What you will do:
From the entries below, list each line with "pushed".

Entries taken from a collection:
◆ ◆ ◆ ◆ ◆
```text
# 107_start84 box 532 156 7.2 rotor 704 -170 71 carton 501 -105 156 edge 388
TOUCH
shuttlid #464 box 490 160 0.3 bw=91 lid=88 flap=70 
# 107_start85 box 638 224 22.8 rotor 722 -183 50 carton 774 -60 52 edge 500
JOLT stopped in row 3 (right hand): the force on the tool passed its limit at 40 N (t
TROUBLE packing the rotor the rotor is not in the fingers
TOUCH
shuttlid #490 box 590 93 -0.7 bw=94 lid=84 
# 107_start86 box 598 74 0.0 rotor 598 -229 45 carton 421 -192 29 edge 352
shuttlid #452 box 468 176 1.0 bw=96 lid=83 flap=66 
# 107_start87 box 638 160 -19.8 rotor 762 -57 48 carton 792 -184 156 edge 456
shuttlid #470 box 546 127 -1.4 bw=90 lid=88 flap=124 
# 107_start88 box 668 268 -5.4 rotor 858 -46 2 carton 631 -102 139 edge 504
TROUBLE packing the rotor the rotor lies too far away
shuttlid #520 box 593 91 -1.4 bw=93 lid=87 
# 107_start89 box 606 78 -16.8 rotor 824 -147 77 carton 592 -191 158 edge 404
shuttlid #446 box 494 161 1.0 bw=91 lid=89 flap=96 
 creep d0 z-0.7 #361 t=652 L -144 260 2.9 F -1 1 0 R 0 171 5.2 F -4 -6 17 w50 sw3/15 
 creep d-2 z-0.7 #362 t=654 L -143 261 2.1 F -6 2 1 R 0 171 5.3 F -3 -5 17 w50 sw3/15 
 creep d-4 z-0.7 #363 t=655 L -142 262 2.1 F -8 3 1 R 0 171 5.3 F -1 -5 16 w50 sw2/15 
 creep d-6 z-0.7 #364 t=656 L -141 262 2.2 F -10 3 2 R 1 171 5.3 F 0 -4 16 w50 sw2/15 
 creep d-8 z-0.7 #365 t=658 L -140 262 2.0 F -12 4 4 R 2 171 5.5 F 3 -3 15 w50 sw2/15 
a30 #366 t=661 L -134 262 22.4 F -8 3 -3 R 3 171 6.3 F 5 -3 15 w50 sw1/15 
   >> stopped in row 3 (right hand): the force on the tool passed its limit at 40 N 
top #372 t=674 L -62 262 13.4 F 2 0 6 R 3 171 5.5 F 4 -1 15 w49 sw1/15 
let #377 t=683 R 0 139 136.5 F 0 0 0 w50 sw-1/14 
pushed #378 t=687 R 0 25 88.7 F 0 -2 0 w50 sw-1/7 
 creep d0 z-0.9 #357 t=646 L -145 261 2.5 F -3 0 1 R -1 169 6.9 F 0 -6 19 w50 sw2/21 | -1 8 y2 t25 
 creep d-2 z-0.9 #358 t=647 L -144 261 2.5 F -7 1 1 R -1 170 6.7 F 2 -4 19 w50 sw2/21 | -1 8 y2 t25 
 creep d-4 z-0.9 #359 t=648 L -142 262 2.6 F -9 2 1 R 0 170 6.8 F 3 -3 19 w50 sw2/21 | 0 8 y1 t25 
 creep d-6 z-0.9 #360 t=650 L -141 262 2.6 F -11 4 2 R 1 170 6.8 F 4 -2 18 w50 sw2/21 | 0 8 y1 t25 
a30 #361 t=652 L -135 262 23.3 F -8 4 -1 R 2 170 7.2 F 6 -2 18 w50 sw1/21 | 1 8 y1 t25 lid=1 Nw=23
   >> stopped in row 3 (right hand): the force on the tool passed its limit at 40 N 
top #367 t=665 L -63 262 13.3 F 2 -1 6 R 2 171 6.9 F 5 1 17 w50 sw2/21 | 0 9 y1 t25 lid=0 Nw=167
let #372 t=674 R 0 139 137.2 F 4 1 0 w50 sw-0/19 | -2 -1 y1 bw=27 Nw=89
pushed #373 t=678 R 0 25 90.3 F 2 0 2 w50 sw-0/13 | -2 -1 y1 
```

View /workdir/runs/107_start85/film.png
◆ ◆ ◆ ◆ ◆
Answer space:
pushed #378 t=687 R 0 25 88.7 F 0 -2 0 w50 sw-1/7 
pushed #373 t=678 R 0 25 90.3 F 2 0 2 w50 sw-0/13 | -2 -1 y1 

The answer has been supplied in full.